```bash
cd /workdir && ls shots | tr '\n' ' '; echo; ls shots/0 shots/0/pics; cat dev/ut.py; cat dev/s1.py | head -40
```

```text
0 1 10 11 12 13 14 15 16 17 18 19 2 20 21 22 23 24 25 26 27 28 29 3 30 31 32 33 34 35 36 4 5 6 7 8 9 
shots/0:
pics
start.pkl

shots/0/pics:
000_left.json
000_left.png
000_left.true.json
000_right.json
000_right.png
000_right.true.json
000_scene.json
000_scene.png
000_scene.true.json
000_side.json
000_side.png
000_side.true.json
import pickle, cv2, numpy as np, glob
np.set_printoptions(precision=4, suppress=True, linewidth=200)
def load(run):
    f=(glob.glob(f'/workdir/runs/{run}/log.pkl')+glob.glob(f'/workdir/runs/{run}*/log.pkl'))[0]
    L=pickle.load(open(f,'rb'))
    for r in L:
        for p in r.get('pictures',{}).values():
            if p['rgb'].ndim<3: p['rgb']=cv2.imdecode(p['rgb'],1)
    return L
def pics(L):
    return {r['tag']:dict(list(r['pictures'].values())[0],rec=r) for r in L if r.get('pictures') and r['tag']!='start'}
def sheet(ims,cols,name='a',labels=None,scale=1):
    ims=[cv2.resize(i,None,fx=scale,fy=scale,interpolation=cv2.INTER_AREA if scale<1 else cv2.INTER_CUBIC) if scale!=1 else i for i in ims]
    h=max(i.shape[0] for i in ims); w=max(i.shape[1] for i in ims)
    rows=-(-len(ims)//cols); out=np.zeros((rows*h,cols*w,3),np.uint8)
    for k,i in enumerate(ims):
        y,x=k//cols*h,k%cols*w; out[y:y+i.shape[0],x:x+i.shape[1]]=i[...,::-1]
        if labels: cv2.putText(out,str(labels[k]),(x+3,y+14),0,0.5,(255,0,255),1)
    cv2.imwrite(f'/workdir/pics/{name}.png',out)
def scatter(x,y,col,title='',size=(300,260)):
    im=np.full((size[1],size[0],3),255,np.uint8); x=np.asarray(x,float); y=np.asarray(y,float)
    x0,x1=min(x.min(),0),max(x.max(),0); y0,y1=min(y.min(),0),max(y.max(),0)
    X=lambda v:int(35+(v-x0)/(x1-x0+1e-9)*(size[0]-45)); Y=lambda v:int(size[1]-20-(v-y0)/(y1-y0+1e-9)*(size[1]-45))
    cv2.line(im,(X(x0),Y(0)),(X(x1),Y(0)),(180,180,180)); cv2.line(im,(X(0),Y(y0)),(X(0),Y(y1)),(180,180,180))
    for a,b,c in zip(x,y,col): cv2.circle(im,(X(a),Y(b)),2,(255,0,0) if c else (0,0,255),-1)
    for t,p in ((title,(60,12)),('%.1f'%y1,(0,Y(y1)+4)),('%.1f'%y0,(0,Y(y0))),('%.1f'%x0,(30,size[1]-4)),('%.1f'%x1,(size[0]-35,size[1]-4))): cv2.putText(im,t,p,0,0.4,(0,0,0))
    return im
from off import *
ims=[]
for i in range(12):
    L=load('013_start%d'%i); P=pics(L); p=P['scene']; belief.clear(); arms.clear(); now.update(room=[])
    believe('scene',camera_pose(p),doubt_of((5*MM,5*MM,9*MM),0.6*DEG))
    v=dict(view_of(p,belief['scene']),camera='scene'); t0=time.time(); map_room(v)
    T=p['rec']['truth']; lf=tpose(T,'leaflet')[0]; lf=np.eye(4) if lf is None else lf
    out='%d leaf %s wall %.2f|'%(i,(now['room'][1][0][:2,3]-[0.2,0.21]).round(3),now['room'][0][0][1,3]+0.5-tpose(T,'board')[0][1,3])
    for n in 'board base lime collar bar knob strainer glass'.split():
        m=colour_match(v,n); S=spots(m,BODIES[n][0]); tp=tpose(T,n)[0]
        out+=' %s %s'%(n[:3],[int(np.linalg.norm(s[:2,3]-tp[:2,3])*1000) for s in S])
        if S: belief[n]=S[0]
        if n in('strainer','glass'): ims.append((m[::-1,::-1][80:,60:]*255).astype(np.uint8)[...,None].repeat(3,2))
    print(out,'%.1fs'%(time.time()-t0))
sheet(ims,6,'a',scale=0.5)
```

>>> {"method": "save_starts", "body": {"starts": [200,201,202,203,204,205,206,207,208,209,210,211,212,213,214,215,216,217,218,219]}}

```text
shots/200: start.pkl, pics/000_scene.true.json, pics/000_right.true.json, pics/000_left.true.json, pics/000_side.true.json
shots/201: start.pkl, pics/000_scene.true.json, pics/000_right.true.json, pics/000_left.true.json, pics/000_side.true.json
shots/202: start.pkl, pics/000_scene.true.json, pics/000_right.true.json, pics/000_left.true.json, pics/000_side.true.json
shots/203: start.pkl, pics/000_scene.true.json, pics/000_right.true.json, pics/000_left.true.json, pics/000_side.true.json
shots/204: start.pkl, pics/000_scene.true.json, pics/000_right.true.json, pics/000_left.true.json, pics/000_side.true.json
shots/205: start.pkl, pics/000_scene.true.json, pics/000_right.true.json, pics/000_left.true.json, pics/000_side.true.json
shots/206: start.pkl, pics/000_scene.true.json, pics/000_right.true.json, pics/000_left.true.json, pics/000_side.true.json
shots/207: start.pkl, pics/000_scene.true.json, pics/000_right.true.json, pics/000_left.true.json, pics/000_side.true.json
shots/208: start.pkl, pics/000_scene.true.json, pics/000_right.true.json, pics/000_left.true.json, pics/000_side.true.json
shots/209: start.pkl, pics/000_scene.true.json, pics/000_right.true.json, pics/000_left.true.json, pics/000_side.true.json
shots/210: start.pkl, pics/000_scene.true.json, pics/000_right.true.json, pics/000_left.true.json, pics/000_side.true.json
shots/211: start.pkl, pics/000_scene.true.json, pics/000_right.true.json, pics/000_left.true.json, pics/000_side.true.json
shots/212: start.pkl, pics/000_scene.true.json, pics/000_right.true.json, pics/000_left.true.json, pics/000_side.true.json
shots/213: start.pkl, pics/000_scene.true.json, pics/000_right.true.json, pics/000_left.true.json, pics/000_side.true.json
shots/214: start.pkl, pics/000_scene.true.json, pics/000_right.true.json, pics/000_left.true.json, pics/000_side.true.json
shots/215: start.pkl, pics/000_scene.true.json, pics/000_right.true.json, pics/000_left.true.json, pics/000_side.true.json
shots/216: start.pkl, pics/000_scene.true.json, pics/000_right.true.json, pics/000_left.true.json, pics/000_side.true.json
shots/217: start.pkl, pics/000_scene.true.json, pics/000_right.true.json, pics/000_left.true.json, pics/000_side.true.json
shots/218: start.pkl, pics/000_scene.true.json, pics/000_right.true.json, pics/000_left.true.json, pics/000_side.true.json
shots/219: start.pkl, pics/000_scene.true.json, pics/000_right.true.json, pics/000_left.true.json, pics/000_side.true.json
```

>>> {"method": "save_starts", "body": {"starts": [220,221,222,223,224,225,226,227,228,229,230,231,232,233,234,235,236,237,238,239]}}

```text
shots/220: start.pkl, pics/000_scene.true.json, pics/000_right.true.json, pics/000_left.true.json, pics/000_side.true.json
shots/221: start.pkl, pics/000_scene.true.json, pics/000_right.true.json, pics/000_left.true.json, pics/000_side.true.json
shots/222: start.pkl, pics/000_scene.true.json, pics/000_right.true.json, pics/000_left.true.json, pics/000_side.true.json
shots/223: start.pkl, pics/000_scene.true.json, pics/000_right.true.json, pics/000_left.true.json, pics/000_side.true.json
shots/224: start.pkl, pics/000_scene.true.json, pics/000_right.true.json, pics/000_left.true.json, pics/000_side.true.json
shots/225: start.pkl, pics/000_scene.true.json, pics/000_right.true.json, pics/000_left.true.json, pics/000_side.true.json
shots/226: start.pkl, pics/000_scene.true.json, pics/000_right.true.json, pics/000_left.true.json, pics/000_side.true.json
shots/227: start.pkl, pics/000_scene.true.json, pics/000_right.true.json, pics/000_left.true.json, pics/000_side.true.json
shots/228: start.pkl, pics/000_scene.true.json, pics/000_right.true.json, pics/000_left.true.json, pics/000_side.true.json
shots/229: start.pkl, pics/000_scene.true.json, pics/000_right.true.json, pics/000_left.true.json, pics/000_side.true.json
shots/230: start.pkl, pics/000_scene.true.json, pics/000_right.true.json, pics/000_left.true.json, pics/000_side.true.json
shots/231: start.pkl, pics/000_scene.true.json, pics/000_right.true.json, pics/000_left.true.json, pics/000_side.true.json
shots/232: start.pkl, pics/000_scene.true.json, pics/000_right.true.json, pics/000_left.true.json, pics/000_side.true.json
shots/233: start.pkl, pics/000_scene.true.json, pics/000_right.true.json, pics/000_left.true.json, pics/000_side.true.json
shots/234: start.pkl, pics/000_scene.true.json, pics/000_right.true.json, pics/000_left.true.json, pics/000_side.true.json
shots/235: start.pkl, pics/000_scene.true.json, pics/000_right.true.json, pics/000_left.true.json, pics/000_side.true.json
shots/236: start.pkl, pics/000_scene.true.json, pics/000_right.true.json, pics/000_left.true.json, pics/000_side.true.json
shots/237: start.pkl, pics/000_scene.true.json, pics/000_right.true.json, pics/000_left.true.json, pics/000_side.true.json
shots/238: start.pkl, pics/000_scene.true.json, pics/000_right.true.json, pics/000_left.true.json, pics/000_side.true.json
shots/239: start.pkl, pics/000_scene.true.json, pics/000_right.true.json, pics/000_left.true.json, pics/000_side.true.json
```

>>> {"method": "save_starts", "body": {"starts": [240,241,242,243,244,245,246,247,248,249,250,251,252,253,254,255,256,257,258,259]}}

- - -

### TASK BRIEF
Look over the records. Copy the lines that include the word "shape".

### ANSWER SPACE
    h=max(i.shape[0] for i in ims); w=max(i.shape[1] for i in ims)
        y,x=k//cols*h,k%cols*w; out[y:y+i.shape[0],x:x+i.shape[1]]=i[...,::-1]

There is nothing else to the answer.